Afrikaanse identiteit in diversiteit: "Whites cannot be REAL Africans whereas African Americans and African Europeans can"
6 juni 2005 Lees de reacties
In The Namibian van 3 juni 2005 schrijft H Junge in antwoord op een brief van J. Ramphaga’s aan de uitgever op 27 mei 2005: “Iemand die geboren is en leeft ergens in Afrika, en van plan is er te blijven, te werken en uiteindelijk te sterven mag geaccepteerd worden als een Afrikaan, in de breedste zin het woord.”

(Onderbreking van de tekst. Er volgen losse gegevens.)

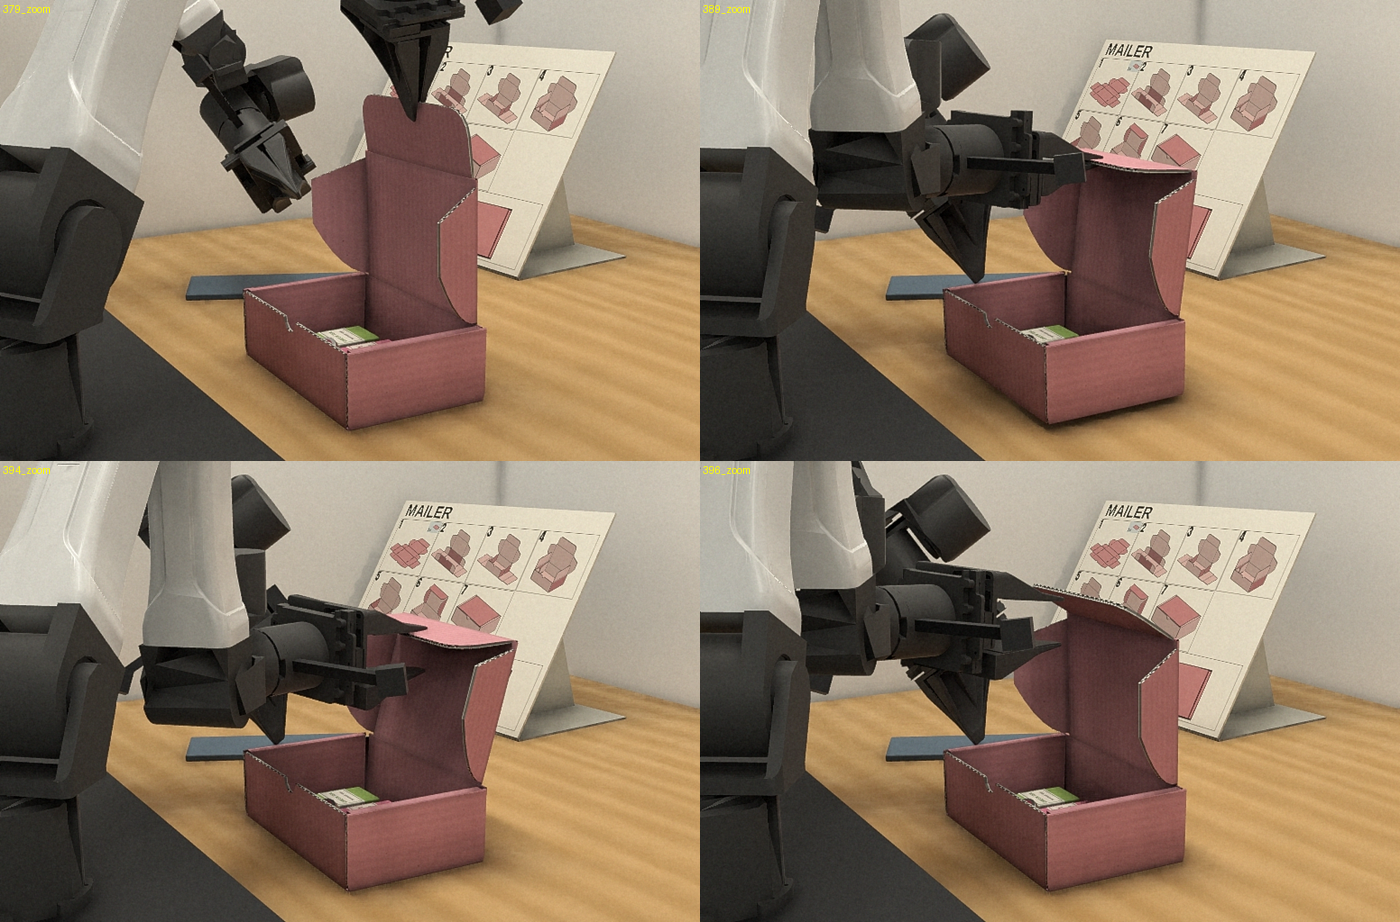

“This, of course, implies a commitment to a specific African community’s interests or rather to individual interests interpreted and articulated in the context of a specific African society. This would, for instance, make Johnny Clegg of Savuka fame an African, whereas it would exclude, say, Condoleeza Rice. There is also a definition of being African that equates blackness and Africanness and postulates a corresponding black cultural kinship as well as brotherhood. Whites therefore cannot be REAL Africans whereas African Americans and African Europeans can. Definition No.1 may sound wishy-washy in its all-embracing fashion, but definition No. 2 has a number of questionable implications: (1) Being African is, of necessity, a rather general, even abstract concept because it relates to a continent of more linguistic, cultural and ethnic differentiation than any other continent, largely due to its seniority as the Cradle of Humankind: Africa not only offers an estimated 3 000 languages, a wide range of religions from the veneration of ancestors to Christianity and Islam, both religions with more than a millennium of African presence, but also a large variety of complexions, facial features, etc. and a long history of co-operation as well as conflict.